На завтрак Христофору зажарили яичницу из полудюжины яиц с салом, и Доменико впервые налил ему вина вместо молока. Затем родители с сыном отправились к molo vecchio[20], и у всех троих душа от тоски разрывалась на части. Сестру Бланкиту они будить не стали, поскольку она принялась бы рыдать точно Магдалина.
Грузчики, водоносы, моряки. Бледный туманный рассвет. Кипит работа. Матросы сворачивают запасные паруса. Крепят якоря. Сердито перекрикиваются.
Цепочки грузчиков-муравьев тянутся с пристани к трюму. Бочонки с каштанами в сиропе. Виноград в агуардьенте. Ящики с черепаховыми гребнями. Вина из Фраскати в амфорах, похожих на римские. Бочонки с маслом, от которых сильно пахнет оливковой рощей. Тонкие ткани. Шелка из Вогеры, вышитые словно по заказу султана и его жен. И корзины, множество корзин с неаполитанской и флорентийской церковной утварью – католический kitch, который на волне венецианской экспансии старался проникнуть в зону Эгейского моря. Складные алтари на любой вкус – с канделябрами, ангелочками из позолоченного дерева и трафаретными образами Голгофы.

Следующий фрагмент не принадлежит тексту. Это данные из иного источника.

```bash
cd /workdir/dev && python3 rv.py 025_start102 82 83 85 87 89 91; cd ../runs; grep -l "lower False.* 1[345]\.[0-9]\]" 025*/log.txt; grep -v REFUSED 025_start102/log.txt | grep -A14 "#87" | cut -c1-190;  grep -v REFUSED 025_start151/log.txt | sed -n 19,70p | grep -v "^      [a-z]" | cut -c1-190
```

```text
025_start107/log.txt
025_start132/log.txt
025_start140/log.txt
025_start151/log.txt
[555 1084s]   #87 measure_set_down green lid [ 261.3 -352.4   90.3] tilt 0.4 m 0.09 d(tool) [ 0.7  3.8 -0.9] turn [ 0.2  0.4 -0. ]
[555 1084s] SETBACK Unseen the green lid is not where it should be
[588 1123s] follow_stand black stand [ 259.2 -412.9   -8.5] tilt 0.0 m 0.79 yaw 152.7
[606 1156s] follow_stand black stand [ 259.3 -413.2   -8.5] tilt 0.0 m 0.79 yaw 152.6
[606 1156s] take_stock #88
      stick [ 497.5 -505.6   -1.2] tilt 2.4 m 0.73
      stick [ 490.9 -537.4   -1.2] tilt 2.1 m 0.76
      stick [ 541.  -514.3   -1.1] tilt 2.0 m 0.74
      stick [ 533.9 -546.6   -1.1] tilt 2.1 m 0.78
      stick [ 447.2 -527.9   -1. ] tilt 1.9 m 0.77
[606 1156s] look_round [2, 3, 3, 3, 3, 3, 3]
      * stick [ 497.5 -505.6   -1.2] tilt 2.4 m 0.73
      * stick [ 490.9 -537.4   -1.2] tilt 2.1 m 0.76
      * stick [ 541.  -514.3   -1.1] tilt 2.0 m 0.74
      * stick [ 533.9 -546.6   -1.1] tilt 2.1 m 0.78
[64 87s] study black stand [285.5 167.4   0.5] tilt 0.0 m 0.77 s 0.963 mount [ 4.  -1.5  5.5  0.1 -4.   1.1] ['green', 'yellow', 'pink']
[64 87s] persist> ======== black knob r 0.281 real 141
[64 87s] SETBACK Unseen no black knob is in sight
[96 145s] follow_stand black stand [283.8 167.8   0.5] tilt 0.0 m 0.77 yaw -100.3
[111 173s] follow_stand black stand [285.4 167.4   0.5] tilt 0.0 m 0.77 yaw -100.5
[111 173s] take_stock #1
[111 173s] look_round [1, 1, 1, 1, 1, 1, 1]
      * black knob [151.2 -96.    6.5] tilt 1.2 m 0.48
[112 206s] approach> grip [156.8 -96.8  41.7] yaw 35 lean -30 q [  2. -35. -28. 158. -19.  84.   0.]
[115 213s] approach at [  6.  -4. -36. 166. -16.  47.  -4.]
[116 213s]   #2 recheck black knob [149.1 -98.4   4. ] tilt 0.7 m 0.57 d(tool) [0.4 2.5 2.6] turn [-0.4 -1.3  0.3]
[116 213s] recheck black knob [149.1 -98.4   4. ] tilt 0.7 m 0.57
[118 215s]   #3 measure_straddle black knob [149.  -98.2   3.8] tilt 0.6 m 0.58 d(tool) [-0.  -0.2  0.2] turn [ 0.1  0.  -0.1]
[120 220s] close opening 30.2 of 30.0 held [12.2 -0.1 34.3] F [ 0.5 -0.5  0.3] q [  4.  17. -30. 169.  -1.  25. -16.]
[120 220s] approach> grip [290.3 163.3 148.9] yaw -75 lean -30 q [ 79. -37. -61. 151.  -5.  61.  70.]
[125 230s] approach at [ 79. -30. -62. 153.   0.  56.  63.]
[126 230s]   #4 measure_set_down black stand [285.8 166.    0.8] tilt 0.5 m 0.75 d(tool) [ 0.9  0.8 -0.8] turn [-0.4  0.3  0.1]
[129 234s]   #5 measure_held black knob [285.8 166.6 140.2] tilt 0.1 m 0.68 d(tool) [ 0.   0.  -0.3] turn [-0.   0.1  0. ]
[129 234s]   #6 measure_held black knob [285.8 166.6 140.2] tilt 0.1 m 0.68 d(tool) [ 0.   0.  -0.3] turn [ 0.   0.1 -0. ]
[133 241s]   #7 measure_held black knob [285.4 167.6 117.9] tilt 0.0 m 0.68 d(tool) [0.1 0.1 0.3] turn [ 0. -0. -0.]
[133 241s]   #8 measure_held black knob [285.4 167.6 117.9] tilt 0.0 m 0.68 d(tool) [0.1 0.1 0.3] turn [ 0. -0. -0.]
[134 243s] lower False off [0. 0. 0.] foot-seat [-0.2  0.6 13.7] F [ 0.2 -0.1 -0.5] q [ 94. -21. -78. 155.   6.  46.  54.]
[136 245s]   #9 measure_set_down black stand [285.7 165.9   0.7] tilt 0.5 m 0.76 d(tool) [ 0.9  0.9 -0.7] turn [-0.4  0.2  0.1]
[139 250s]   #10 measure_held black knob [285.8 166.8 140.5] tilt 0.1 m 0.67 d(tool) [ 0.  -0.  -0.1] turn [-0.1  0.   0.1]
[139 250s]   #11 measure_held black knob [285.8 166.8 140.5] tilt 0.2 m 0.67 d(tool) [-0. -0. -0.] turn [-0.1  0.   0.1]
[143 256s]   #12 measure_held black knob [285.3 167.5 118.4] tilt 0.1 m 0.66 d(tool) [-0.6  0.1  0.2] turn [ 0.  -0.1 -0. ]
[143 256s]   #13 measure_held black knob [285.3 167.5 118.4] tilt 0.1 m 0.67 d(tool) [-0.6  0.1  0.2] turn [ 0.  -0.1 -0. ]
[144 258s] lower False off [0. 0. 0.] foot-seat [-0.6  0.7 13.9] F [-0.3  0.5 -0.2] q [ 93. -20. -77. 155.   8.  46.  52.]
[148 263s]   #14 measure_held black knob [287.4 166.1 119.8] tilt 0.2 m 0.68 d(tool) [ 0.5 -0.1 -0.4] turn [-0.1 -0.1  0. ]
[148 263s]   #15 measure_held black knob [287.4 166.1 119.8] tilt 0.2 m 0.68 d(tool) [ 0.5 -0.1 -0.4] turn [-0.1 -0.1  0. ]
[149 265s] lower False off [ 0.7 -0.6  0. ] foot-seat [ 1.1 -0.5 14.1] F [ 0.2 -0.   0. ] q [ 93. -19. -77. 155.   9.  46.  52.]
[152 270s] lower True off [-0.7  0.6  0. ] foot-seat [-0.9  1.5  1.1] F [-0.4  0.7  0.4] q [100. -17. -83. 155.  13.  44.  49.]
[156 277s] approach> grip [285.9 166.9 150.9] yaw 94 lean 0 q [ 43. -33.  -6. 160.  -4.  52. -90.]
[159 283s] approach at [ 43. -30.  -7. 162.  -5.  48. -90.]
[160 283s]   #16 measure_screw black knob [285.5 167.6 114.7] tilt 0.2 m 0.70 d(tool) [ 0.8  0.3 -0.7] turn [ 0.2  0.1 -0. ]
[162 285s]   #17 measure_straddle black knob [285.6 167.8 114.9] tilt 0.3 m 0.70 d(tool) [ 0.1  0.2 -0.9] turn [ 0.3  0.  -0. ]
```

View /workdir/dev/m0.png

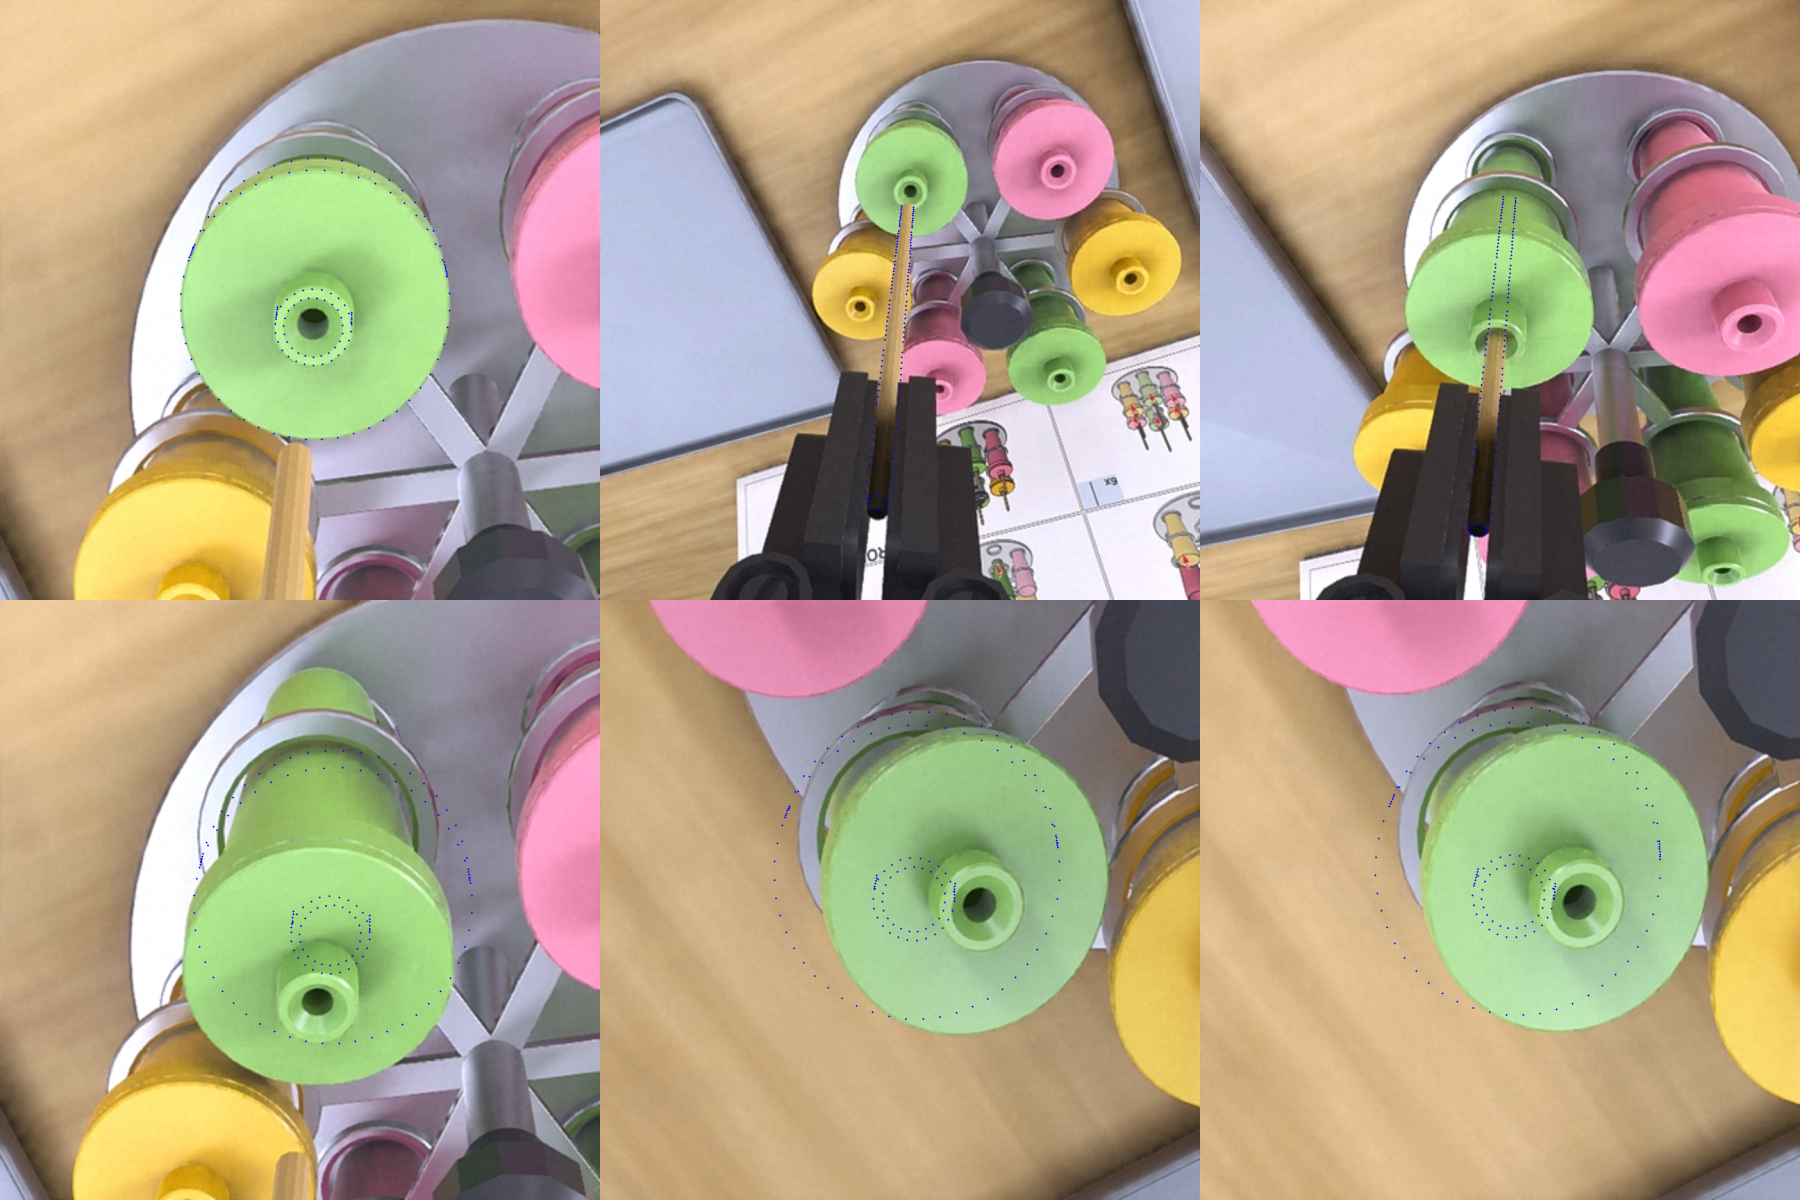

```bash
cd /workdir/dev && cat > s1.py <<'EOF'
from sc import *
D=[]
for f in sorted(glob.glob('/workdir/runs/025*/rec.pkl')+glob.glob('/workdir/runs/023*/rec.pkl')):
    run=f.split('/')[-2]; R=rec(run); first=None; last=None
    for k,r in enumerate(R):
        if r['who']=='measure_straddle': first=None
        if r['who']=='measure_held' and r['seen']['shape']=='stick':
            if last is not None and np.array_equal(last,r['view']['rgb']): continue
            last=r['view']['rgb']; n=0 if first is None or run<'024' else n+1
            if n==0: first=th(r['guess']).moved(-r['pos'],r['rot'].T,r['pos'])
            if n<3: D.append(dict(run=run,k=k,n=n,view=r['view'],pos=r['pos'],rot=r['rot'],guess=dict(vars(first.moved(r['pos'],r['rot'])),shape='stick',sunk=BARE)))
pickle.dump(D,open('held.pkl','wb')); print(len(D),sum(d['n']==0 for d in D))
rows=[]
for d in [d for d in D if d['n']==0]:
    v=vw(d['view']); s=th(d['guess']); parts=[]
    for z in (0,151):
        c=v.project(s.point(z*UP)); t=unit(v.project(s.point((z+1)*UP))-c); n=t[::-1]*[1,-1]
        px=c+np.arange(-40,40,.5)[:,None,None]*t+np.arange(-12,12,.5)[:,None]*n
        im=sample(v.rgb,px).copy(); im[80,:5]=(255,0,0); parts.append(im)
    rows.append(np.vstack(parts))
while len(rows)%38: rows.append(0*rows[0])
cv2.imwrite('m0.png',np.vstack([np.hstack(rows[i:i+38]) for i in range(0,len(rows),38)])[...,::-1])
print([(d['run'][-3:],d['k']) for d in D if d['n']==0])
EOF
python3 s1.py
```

Ну а что они привезут из Хиоса, центра торговли с землями Великого хана? Лучшие мастики, благовонные смолы, отличные камеди и непромокаемую замазку – вещи крайне нужные в эпоху бурного развития мореплавания. Бирюзу и золотую восточную парчу. Стойкие египетские ароматические смеси.
Едва боцман, читавший список, выкрикнул “Коломбо!”, как тот птицей взлетел на борт. И был настолько взволнован, что не заметил слез на глазах своих стариков. Такими он их навсегда и запомнил: стоявшими рядышком среди царивших в порту шума и суеты.
Запах прочной древесины, солонины, краски, индийской канатной пеньки, эссенций, но в первую очередь – запах твердой и благородной древесины, шедший от корабельной палубы. Навеки будет он связан с этим духом плавучего лабаза, трюмового пота и скисшего вина. Того, что постепенно облагораживается, вбирая в себя целебную силу соли и йода.
Теперь, оказавшись на палубе “Мариэллы”, видел он, как медленно надуваются нижний прямой и главный паруса под нестройные крики моряков, тянувших фалы.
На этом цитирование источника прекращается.